Claimant Must Exhaust Administrative Remedies Provided For In The Financial Institutions Reform, Recovery, and Enforcement Act of 1989

After defaulting on his Hawaii home mortgage with Washington Mutual Bank ("Wamu") and facing nonjudicial foreclosure, Todd Rundgren (Hello It's Me) and his wife, Michelle (collectively the "Rundgrens"), sued  Wamu and JP Morgan Chase Bank ("Chase Bank") for allegedly fraudulent acts committed by Wamu in an attempt to stop the foreclosure action.

The FDIC had transferred the Rundgrens' loan to Chase Bank pursuant to a purchase and assumption agreement in a FDIC receivership action against Wamu. The federal District Court dismissed the Rundgrens' action against Chase Bank after it determined that it lacked subject matter jurisdiction because the Rundgrens had failed to exhaust their administrative remedies provided for by the Financial Institutions Reform, Recovery, and Enforcement Act of 1989 ("FIRREA"). (Rundgren v. JP Morgan Chase Bank, --- F.3d ---, C.A.9 (Cal.), July 29, 2014).

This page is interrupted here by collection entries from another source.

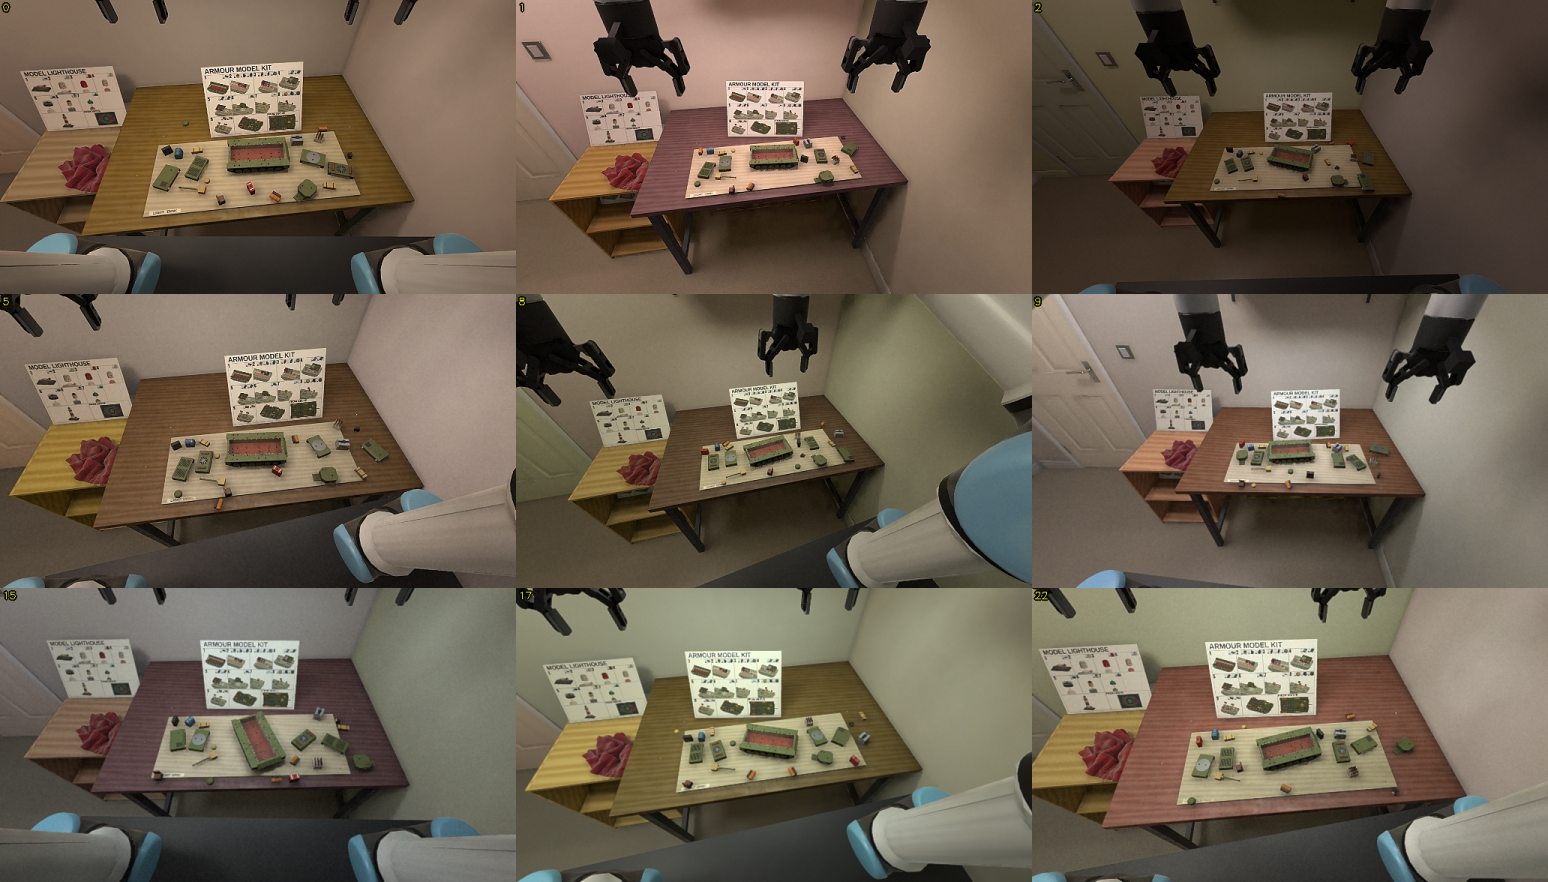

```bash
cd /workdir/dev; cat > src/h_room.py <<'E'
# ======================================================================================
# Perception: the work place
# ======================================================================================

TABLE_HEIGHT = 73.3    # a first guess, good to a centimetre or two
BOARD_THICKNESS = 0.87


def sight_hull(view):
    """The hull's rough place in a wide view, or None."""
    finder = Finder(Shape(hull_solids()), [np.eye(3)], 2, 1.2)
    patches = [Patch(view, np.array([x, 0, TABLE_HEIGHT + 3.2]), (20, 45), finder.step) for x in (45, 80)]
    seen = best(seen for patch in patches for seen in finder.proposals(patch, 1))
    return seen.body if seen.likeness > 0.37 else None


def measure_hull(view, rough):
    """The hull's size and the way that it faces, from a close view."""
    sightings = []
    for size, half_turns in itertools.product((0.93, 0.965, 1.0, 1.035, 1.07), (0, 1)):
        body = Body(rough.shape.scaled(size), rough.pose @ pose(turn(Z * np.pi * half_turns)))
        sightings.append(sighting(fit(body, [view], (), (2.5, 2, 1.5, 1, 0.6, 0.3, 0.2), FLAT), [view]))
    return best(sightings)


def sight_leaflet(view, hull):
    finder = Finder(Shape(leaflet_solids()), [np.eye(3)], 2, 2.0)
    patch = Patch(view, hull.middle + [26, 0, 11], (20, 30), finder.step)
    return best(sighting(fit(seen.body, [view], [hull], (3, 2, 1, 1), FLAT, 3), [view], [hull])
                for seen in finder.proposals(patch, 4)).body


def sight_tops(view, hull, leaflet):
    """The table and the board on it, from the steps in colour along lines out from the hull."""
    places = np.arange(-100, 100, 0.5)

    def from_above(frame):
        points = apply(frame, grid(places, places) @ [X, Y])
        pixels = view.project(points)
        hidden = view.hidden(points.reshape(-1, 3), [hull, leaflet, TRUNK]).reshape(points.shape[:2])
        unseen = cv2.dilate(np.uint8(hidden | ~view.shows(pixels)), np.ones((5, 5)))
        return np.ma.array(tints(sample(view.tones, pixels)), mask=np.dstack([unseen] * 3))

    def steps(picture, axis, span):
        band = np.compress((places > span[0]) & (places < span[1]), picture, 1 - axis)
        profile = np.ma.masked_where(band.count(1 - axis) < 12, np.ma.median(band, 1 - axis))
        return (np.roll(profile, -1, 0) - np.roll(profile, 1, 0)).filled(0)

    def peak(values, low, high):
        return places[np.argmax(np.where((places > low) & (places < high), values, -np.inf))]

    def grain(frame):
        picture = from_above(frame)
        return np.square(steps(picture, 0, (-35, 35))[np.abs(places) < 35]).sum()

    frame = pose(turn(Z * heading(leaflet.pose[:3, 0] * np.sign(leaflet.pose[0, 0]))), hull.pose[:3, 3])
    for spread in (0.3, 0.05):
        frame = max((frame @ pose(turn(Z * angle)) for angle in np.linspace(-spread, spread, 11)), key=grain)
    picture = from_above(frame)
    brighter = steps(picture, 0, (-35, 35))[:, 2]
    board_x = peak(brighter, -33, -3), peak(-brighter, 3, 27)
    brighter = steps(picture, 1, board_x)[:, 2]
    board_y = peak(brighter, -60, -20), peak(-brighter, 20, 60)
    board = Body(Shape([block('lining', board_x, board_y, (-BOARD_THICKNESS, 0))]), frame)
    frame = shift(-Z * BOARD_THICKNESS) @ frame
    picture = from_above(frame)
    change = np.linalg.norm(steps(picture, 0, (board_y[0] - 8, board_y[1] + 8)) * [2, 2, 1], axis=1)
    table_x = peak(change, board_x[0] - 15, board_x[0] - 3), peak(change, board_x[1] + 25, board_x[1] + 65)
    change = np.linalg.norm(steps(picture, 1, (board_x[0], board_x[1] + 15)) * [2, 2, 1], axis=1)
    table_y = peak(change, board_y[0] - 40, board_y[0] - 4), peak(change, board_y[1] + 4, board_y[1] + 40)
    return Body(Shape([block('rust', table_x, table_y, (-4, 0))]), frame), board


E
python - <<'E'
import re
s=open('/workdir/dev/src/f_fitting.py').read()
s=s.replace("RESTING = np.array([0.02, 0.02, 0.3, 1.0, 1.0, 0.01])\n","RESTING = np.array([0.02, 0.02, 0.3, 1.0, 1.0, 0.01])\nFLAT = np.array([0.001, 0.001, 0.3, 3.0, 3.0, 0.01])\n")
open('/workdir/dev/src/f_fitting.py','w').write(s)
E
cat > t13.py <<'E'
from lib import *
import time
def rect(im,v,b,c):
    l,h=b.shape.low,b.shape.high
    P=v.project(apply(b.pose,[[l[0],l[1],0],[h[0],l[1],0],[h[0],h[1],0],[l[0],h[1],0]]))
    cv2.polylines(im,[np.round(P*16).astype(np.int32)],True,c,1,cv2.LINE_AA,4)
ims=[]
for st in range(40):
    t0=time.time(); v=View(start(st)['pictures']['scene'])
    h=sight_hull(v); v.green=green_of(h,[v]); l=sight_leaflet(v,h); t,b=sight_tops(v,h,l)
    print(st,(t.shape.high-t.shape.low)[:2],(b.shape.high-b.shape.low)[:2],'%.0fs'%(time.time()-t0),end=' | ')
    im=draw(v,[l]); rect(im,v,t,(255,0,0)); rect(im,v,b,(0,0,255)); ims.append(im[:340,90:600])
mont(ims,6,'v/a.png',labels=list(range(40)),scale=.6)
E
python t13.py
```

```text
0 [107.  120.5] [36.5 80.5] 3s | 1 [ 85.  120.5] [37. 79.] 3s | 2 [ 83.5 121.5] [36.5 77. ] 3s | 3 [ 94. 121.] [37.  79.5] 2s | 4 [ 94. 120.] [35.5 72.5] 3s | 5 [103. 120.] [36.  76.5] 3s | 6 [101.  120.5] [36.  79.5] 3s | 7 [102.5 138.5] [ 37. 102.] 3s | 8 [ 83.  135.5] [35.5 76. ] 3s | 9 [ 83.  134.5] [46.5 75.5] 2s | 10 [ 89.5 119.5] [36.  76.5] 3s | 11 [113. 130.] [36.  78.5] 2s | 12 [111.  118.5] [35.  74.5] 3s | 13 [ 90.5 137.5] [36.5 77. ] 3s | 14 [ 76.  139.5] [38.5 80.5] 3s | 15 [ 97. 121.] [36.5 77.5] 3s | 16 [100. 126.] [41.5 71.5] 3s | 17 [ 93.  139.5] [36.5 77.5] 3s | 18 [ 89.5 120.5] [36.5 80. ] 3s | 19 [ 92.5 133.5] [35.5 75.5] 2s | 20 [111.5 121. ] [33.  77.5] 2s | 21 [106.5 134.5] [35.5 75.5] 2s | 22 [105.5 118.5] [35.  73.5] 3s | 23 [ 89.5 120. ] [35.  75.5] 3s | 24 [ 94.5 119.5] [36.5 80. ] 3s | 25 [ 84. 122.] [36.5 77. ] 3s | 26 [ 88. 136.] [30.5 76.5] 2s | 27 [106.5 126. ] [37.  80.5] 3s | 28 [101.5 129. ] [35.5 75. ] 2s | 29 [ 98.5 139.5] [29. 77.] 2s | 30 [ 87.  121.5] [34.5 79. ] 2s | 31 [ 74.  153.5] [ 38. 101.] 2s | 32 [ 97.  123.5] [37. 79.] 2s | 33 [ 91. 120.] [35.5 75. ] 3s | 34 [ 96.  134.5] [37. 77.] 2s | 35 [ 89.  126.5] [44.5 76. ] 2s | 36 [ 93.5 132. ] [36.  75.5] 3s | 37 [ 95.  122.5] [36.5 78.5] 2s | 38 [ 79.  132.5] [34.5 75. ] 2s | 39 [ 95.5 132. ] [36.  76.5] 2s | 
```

On appeal, the Ninth Circuit Court of Appeals affirmed the District Court's decision.  The Ninth Circuit reviewed the administrative requirements of FIRREA and determined that the Rundgrens' causes of action in their complaint were claims against Wamu and that the Rundgrens had failed to pursue these claims through the administrative procedures set forth in FIRREA.  The Ninth Circuit noted that FIRREA strips all courts of jurisdiction until a person with a claim against a financial institution in a FDIC receivership exhausts the administrative remedies provided for in FIRREA.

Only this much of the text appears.